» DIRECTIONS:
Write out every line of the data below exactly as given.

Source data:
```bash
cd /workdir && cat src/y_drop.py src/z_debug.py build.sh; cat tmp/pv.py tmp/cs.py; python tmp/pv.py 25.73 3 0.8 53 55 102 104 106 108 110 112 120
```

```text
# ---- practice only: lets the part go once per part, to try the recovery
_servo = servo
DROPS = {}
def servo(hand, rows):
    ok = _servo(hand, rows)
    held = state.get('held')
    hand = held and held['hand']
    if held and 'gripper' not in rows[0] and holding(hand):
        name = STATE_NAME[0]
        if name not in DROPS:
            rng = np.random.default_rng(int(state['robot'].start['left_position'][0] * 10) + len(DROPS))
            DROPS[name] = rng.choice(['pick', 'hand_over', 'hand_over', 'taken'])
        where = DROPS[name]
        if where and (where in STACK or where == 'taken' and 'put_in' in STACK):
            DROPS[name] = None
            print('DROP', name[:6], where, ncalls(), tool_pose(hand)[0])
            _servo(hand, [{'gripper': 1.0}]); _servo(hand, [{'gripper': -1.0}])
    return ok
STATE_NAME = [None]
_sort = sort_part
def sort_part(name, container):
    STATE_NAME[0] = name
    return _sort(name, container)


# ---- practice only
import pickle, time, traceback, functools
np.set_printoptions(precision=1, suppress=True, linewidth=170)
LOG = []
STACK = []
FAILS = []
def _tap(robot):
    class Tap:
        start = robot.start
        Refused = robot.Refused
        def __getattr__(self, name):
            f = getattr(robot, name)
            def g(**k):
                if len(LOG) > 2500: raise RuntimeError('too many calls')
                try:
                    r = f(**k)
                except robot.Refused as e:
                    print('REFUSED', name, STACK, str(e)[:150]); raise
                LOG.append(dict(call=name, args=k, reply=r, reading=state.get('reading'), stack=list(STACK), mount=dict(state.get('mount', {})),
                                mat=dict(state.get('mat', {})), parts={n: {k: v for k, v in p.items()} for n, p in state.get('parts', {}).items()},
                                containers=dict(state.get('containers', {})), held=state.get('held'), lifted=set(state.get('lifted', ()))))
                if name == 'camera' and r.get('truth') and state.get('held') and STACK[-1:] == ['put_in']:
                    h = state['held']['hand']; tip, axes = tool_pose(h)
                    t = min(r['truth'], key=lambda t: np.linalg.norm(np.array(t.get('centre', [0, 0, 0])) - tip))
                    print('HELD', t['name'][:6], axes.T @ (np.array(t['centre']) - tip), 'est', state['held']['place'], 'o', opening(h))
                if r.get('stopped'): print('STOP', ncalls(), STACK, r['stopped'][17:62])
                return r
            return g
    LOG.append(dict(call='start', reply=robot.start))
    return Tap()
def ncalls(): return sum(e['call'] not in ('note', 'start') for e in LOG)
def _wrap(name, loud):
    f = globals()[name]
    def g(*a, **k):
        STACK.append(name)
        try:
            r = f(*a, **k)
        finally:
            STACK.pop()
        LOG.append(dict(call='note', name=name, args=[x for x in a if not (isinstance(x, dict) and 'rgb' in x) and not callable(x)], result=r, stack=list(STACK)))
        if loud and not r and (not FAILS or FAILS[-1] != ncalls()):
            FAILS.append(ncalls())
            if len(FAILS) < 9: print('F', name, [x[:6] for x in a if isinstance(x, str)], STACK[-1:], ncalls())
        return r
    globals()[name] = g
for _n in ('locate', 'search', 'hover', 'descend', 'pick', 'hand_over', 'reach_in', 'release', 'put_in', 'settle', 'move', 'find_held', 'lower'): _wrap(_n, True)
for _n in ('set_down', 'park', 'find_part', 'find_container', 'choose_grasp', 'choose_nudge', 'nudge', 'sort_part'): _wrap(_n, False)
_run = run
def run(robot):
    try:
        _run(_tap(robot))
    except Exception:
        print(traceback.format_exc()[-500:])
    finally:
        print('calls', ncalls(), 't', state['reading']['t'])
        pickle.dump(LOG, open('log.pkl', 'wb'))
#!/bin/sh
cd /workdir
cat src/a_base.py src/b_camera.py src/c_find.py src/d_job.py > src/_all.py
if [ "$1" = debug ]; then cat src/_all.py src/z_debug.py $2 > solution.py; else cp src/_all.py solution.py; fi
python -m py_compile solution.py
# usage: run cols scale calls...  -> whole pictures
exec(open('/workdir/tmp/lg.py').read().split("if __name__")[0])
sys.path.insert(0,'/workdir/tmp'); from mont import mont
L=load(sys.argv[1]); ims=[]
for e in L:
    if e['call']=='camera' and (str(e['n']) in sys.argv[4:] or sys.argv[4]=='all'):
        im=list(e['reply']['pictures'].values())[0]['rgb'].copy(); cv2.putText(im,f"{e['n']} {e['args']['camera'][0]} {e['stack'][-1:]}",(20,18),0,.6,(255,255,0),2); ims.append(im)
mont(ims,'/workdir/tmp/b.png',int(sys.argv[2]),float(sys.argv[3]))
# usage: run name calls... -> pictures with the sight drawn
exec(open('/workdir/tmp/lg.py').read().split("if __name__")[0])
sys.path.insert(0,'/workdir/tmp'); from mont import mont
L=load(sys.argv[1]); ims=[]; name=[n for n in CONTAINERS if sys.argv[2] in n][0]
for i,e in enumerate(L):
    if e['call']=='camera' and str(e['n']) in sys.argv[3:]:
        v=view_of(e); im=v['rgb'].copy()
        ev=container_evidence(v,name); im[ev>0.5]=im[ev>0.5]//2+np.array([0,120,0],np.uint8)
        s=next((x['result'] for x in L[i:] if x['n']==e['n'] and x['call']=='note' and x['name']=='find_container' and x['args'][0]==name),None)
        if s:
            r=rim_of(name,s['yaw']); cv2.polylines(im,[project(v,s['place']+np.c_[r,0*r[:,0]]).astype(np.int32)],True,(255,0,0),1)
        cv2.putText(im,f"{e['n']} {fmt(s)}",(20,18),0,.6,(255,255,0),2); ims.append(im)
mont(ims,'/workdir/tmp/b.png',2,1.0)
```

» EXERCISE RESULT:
```bash
cd /workdir && cat src/y_drop.py src/z_debug.py build.sh; cat tmp/pv.py tmp/cs.py; python tmp/pv.py 25.73 3 0.8 53 55 102 104 106 108 110 112 120
```

```text
# ---- practice only: lets the part go once per part, to try the recovery
_servo = servo
DROPS = {}
def servo(hand, rows):
    ok = _servo(hand, rows)
    held = state.get('held')
    hand = held and held['hand']
    if held and 'gripper' not in rows[0] and holding(hand):
        name = STATE_NAME[0]
        if name not in DROPS:
            rng = np.random.default_rng(int(state['robot'].start['left_position'][0] * 10) + len(DROPS))
            DROPS[name] = rng.choice(['pick', 'hand_over', 'hand_over', 'taken'])
        where = DROPS[name]
        if where and (where in STACK or where == 'taken' and 'put_in' in STACK):
            DROPS[name] = None
            print('DROP', name[:6], where, ncalls(), tool_pose(hand)[0])
            _servo(hand, [{'gripper': 1.0}]); _servo(hand, [{'gripper': -1.0}])
    return ok
STATE_NAME = [None]
_sort = sort_part
def sort_part(name, container):
    STATE_NAME[0] = name
    return _sort(name, container)


# ---- practice only
import pickle, time, traceback, functools
np.set_printoptions(precision=1, suppress=True, linewidth=170)
LOG = []
STACK = []
FAILS = []
def _tap(robot):
    class Tap:
        start = robot.start
        Refused = robot.Refused
        def __getattr__(self, name):
            f = getattr(robot, name)
            def g(**k):
                if len(LOG) > 2500: raise RuntimeError('too many calls')
                try:
                    r = f(**k)
                except robot.Refused as e:
                    print('REFUSED', name, STACK, str(e)[:150]); raise
                LOG.append(dict(call=name, args=k, reply=r, reading=state.get('reading'), stack=list(STACK), mount=dict(state.get('mount', {})),
                                mat=dict(state.get('mat', {})), parts={n: {k: v for k, v in p.items()} for n, p in state.get('parts', {}).items()},
                                containers=dict(state.get('containers', {})), held=state.get('held'), lifted=set(state.get('lifted', ()))))
                if name == 'camera' and r.get('truth') and state.get('held') and STACK[-1:] == ['put_in']:
                    h = state['held']['hand']; tip, axes = tool_pose(h)
                    t = min(r['truth'], key=lambda t: np.linalg.norm(np.array(t.get('centre', [0, 0, 0])) - tip))
                    print('HELD', t['name'][:6], axes.T @ (np.array(t['centre']) - tip), 'est', state['held']['place'], 'o', opening(h))
                if r.get('stopped'): print('STOP', ncalls(), STACK, r['stopped'][17:62])
                return r
            return g
    LOG.append(dict(call='start', reply=robot.start))
    return Tap()
def ncalls(): return sum(e['call'] not in ('note', 'start') for e in LOG)
def _wrap(name, loud):
    f = globals()[name]
    def g(*a, **k):
        STACK.append(name)
        try:
            r = f(*a, **k)
        finally:
            STACK.pop()
        LOG.append(dict(call='note', name=name, args=[x for x in a if not (isinstance(x, dict) and 'rgb' in x) and not callable(x)], result=r, stack=list(STACK)))
        if loud and not r and (not FAILS or FAILS[-1] != ncalls()):
            FAILS.append(ncalls())
            if len(FAILS) < 9: print('F', name, [x[:6] for x in a if isinstance(x, str)], STACK[-1:], ncalls())
        return r
    globals()[name] = g
for _n in ('locate', 'search', 'hover', 'descend', 'pick', 'hand_over', 'reach_in', 'release', 'put_in', 'settle', 'move', 'find_held', 'lower'): _wrap(_n, True)
for _n in ('set_down', 'park', 'find_part', 'find_container', 'choose_grasp', 'choose_nudge', 'nudge', 'sort_part'): _wrap(_n, False)
_run = run
def run(robot):
    try:
        _run(_tap(robot))
    except Exception:
        print(traceback.format_exc()[-500:])
    finally:
        print('calls', ncalls(), 't', state['reading']['t'])
        pickle.dump(LOG, open('log.pkl', 'wb'))
#!/bin/sh
cd /workdir
cat src/a_base.py src/b_camera.py src/c_find.py src/d_job.py > src/_all.py
if [ "$1" = debug ]; then cat src/_all.py src/z_debug.py $2 > solution.py; else cp src/_all.py solution.py; fi
python -m py_compile solution.py
# usage: run cols scale calls...  -> whole pictures
exec(open('/workdir/tmp/lg.py').read().split("if __name__")[0])
sys.path.insert(0,'/workdir/tmp'); from mont import mont
L=load(sys.argv[1]); ims=[]
for e in L:
    if e['call']=='camera' and (str(e['n']) in sys.argv[4:] or sys.argv[4]=='all'):
        im=list(e['reply']['pictures'].values())[0]['rgb'].copy(); cv2.putText(im,f"{e['n']} {e['args']['camera'][0]} {e['stack'][-1:]}",(20,18),0,.6,(255,255,0),2); ims.append(im)
mont(ims,'/workdir/tmp/b.png',int(sys.argv[2]),float(sys.argv[3]))
# usage: run name calls... -> pictures with the sight drawn
exec(open('/workdir/tmp/lg.py').read().split("if __name__")[0])
sys.path.insert(0,'/workdir/tmp'); from mont import mont
L=load(sys.argv[1]); ims=[]; name=[n for n in CONTAINERS if sys.argv[2] in n][0]
for i,e in enumerate(L):
    if e['call']=='camera' and str(e['n']) in sys.argv[3:]:
        v=view_of(e); im=v['rgb'].copy()
        ev=container_evidence(v,name); im[ev>0.5]=im[ev>0.5]//2+np.array([0,120,0],np.uint8)
        s=next((x['result'] for x in L[i:] if x['n']==e['n'] and x['call']=='note' and x['name']=='find_container' and x['args'][0]==name),None)
        if s:
            r=rim_of(name,s['yaw']); cv2.polylines(im,[project(v,s['place']+np.c_[r,0*r[:,0]]).astype(np.int32)],True,(255,0,0),1)
        cv2.putText(im,f"{e['n']} {fmt(s)}",(20,18),0,.6,(255,255,0),2); ims.append(im)
mont(ims,'/workdir/tmp/b.png',2,1.0)
```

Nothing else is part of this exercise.